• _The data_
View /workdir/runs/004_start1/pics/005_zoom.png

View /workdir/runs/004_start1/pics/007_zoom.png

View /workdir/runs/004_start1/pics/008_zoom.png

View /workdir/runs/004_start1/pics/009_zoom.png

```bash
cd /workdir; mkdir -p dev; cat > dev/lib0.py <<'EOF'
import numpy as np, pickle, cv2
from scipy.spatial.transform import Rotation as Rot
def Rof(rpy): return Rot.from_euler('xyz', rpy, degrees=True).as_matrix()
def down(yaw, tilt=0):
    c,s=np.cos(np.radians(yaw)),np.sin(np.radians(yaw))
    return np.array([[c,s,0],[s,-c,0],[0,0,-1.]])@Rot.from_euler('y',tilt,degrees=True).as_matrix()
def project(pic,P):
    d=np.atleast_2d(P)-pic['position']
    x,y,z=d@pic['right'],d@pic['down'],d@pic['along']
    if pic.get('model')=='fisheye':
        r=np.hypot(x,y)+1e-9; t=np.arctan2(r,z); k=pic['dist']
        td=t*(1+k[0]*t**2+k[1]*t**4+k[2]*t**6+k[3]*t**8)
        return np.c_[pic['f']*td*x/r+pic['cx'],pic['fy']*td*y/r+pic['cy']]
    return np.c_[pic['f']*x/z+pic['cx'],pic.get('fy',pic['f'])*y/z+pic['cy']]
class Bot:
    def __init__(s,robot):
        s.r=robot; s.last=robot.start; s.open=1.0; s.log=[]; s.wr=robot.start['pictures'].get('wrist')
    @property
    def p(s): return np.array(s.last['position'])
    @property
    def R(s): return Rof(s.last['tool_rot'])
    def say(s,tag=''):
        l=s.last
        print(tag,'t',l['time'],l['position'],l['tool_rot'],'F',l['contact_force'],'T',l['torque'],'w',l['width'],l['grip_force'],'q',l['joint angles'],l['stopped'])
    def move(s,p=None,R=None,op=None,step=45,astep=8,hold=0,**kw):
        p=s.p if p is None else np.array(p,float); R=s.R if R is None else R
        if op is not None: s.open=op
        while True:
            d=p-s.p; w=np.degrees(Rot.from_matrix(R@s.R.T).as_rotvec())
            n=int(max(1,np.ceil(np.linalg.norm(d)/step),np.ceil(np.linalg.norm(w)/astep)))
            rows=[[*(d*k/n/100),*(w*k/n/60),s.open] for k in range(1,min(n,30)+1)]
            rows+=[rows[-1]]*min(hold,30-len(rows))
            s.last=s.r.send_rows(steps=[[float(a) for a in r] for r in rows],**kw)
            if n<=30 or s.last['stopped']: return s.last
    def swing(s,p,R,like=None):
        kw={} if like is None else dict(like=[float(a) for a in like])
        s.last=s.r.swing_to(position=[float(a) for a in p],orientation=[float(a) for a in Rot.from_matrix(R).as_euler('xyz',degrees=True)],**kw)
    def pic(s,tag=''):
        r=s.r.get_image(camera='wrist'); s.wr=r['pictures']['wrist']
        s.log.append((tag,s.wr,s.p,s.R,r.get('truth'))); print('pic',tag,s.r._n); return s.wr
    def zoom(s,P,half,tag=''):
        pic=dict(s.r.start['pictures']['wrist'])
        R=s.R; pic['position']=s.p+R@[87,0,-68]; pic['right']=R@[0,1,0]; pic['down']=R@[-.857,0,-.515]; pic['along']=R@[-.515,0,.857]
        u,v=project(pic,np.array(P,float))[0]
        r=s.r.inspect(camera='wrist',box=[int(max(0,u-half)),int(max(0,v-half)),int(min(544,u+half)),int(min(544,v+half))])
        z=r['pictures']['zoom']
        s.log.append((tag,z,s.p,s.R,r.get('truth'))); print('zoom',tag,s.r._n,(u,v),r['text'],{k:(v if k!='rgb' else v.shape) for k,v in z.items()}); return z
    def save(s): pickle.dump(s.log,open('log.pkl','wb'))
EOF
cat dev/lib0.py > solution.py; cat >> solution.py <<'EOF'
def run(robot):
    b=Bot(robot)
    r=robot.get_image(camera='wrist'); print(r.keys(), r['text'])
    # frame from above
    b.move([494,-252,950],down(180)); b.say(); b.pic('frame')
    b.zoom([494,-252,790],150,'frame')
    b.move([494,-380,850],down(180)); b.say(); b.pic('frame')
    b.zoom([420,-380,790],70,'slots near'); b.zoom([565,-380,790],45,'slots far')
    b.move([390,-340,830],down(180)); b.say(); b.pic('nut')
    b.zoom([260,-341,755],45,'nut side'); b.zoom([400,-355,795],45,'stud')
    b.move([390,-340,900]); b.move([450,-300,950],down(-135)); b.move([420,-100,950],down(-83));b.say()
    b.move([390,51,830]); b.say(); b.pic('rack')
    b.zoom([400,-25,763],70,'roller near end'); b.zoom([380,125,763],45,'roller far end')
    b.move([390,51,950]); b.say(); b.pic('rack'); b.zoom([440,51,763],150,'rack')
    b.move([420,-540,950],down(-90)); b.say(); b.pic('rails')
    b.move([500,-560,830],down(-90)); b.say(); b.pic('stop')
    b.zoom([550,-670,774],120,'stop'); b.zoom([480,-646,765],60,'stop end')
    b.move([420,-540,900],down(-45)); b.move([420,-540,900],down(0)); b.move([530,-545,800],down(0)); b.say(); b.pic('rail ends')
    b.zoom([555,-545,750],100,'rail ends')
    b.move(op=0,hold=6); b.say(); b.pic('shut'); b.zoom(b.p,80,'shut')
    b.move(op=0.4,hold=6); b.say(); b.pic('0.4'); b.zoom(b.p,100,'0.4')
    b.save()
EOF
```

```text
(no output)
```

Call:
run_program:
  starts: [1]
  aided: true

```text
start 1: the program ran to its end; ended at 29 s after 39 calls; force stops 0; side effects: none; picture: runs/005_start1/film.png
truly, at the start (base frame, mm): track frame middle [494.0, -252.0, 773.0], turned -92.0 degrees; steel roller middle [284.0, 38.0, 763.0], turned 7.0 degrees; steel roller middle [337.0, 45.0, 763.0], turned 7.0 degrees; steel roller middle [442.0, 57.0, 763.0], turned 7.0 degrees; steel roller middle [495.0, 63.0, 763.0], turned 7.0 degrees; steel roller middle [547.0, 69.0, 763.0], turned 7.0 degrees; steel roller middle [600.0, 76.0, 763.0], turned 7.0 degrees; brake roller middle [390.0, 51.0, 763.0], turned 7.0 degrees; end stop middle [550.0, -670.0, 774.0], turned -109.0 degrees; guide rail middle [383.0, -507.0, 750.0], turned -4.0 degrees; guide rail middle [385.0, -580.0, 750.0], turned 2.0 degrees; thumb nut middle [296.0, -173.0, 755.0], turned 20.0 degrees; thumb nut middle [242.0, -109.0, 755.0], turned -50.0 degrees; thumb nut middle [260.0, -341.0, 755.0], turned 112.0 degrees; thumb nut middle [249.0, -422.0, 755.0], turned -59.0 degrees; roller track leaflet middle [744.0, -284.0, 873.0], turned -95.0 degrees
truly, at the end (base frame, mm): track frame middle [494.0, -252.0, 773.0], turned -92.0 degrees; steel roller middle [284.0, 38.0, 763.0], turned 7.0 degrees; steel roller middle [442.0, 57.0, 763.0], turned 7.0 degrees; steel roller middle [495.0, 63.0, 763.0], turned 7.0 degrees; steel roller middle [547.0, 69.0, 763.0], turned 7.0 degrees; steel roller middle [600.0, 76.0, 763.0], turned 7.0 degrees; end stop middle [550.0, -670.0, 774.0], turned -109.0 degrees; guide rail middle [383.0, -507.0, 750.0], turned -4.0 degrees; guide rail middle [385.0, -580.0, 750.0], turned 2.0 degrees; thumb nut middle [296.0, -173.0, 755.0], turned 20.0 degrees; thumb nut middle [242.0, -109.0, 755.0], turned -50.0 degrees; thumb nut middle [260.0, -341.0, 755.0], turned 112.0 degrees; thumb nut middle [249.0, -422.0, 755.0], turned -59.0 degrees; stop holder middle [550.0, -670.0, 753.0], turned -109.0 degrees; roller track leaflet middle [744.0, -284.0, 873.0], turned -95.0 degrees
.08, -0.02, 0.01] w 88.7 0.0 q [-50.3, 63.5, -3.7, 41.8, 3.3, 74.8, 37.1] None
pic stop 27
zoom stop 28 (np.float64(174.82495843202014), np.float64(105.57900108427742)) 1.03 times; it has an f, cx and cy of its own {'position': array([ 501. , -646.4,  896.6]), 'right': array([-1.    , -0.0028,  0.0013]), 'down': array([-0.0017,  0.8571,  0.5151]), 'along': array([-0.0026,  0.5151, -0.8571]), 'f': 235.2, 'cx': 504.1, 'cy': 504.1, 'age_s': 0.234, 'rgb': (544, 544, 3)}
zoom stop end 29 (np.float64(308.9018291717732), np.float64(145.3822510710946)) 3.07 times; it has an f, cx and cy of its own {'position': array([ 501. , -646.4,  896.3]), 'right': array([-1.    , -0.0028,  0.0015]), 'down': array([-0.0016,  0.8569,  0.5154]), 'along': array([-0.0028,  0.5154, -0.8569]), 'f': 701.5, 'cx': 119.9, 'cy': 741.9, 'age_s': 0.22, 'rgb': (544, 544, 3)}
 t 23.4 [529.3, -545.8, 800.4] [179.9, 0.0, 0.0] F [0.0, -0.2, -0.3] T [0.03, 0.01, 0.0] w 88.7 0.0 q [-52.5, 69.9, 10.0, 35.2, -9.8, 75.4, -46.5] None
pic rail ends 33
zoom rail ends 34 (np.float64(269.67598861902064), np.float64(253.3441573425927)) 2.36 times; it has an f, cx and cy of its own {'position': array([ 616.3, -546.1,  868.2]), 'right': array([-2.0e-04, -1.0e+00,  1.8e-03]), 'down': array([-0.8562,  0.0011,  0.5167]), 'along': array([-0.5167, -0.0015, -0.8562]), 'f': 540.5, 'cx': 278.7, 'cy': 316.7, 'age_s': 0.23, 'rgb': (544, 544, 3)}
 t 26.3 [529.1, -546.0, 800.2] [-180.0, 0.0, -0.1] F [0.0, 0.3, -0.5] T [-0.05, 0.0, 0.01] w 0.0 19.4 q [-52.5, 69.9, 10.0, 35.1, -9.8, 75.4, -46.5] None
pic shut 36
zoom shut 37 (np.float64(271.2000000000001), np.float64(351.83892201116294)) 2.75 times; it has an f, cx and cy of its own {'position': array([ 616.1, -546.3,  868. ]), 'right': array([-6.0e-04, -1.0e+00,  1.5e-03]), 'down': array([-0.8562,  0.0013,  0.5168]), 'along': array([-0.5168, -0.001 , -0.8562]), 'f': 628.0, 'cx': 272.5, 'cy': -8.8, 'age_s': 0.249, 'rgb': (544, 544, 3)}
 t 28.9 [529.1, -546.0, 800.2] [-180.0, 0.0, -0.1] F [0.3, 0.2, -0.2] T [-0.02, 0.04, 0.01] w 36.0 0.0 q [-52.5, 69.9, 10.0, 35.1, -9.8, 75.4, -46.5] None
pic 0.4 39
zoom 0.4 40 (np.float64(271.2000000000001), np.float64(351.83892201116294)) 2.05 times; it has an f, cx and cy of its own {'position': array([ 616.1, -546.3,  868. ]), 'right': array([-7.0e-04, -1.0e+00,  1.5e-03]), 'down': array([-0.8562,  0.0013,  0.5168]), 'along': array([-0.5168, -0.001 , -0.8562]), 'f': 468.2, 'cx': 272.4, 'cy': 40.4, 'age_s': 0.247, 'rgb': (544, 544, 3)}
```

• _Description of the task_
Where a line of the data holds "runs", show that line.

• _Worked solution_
View /workdir/runs/004_start1/pics/005_zoom.png
View /workdir/runs/004_start1/pics/007_zoom.png
View /workdir/runs/004_start1/pics/008_zoom.png
View /workdir/runs/004_start1/pics/009_zoom.png
start 1: the program ran to its end; ended at 29 s after 39 calls; force stops 0; side effects: none; picture: runs/005_start1/film.png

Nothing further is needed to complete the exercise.